這到集市的一路,只有大娘時不時拿出背篼里面的花給凌曉燦和徐紫簡單地介紹了一下,其余的話,大家也都沒再說什么。
這里的集市很熱鬧,就像杉島的那種超市,不過這種地方更有那種原始的氣息。沒有柜臺沒有那些高科技的玩意兒,老百姓都是把要售賣的東西放在一個高高的石桌上或者用木棍搭建的簡易小攤位上。
“這里就是最熱鬧的地方了對吧?”楊允樂回過頭去問了問大娘。
“對的,你看,前面這里就是我的家了,兩位姑娘在我的家里,至少可以保證吃保證住,你們就只負責搭理和售賣花就好。
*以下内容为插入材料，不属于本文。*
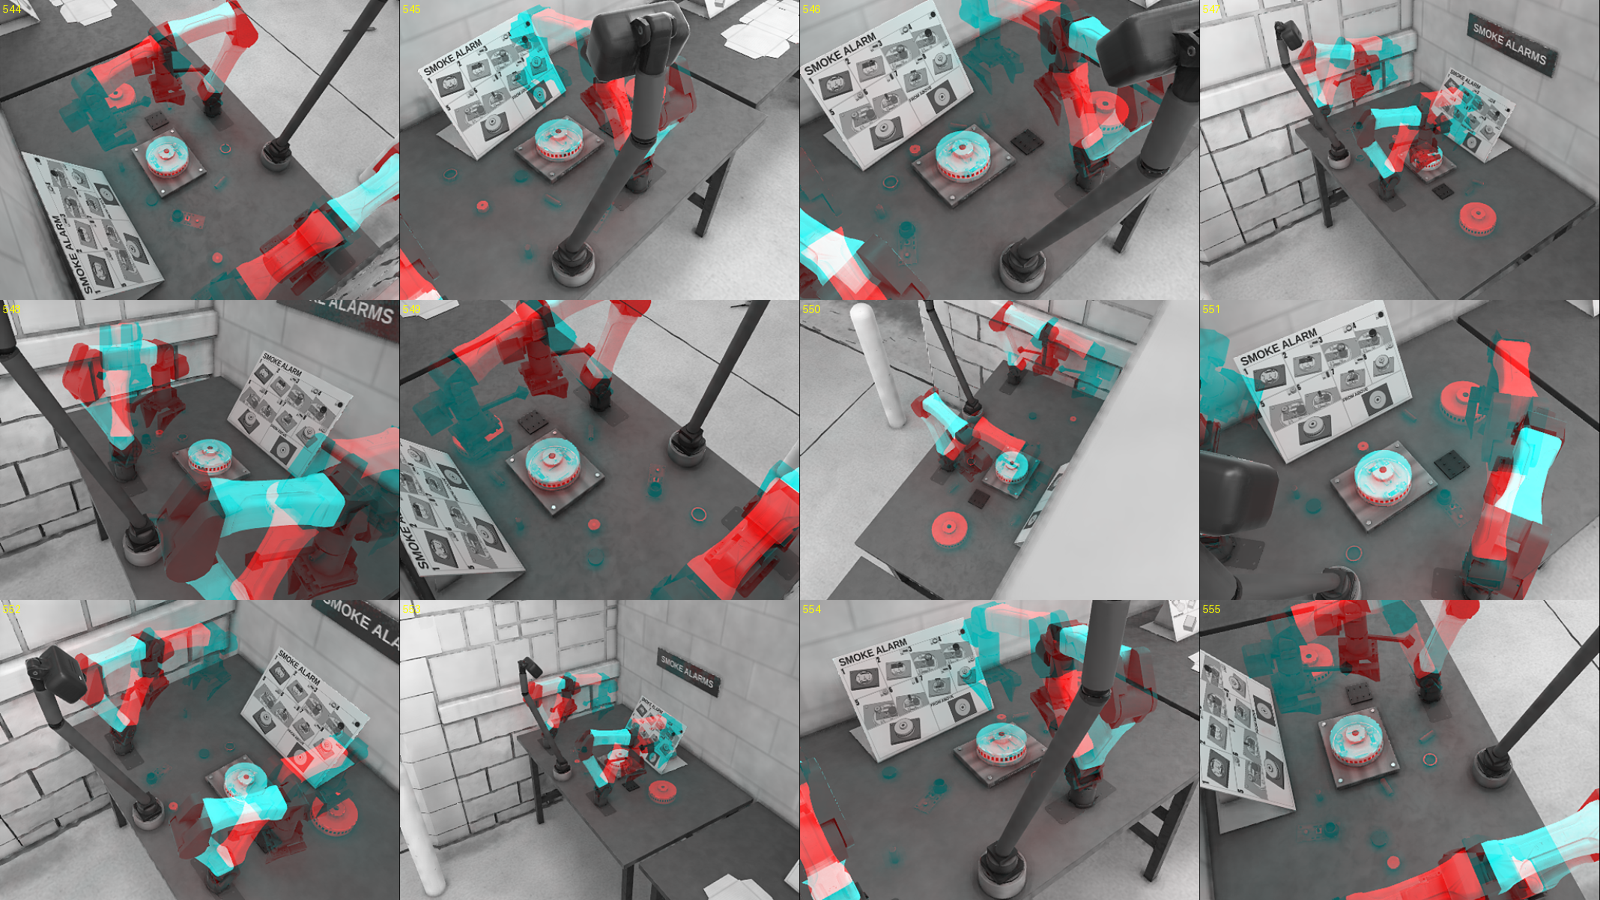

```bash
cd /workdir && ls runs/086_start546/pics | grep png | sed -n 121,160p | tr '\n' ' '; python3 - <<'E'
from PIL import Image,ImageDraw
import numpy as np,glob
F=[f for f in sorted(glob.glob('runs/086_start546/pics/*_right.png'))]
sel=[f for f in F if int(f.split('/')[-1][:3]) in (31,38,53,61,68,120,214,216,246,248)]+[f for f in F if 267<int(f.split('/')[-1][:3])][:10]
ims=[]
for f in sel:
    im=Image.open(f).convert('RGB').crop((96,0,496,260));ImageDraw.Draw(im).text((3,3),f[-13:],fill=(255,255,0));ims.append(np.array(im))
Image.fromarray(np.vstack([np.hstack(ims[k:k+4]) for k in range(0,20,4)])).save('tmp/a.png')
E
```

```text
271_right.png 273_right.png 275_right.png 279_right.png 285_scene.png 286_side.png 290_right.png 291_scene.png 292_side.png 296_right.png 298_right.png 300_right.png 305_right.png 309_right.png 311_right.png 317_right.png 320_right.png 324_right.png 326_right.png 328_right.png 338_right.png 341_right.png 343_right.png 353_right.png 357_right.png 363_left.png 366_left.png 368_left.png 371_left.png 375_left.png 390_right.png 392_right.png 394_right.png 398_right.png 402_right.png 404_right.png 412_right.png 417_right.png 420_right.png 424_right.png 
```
”大娘看起來并不像壞人,說話流露著樸實。
凌曉燦和徐紫乖巧地點了點頭,跟著大娘走進了門。
楊允樂本來想踏腳進門,卻被大娘一把攔在外面:“我家閨女還沒出嫁,小伙子不方便進去。”
哦,大娘說的應該是這里的習俗,楊允樂一下子反應了過來,連連道歉:“大娘,不好意思。那兩個姑娘就拜托你了。”
楊允樂依依不舍地看了凌曉燦一眼,然后揮手告別。他和況仔走到門口還不忘回過頭看了一眼花店的名稱,楊記花店。
“樂哥,你怎么怎么放心把我們的女孩交給一個陌生的阿姨?”剛踏出門檻,況仔忍不住問道。
“沒有辦法,人不生地不熟,你以為她們跟著我們就會安全嗎?”楊允樂不是沒有想過,何況自己和凌曉燦長得那么像畫中的兩個人,兩個人在一起,暴露的風險就越高。因為目前也不知道這到底是福是禍。
“那我們現在怎么辦?”況仔有些擔憂,因為剛剛這一路走過來,都是售賣東西的,他們什么都沒有,能夠怎樣生存?
“走一步看一步,我們先往前走走看看。”楊允樂心里也很糾結,不知道這次到這里是為了什么,如果和自己有關聯的畫中那個人已死,那自己來的目的是查明他死的真相嗎?
他心里有事,走起路來就很慢,一邊走一邊思索著,始終覺得哪個環節不對勁。
“這…這聲音好熟悉!”一陣吆喝聲傳入了楊允樂的耳朵里,楊允樂不由得感嘆了一句,他不禁回過頭去看。
這是一個中年偏老的男人發出的吆喝聲,他手里拿著一根棍子,穿著一件灰色的長袍,頭發有些凌亂,但是目光還是炯炯有神的。他往前走了兩步,但走起路來一跛一跛的,好像右腿有點問題。
楊允樂不禁壓低了聲音問況仔:“你還記得我們之前遇上那個右腿有問題的變態嗎?是不是同一個人?”
“啊?樂哥,你在說什么?”況仔表示很不理解,好像自己沒有遇到過這類人啊。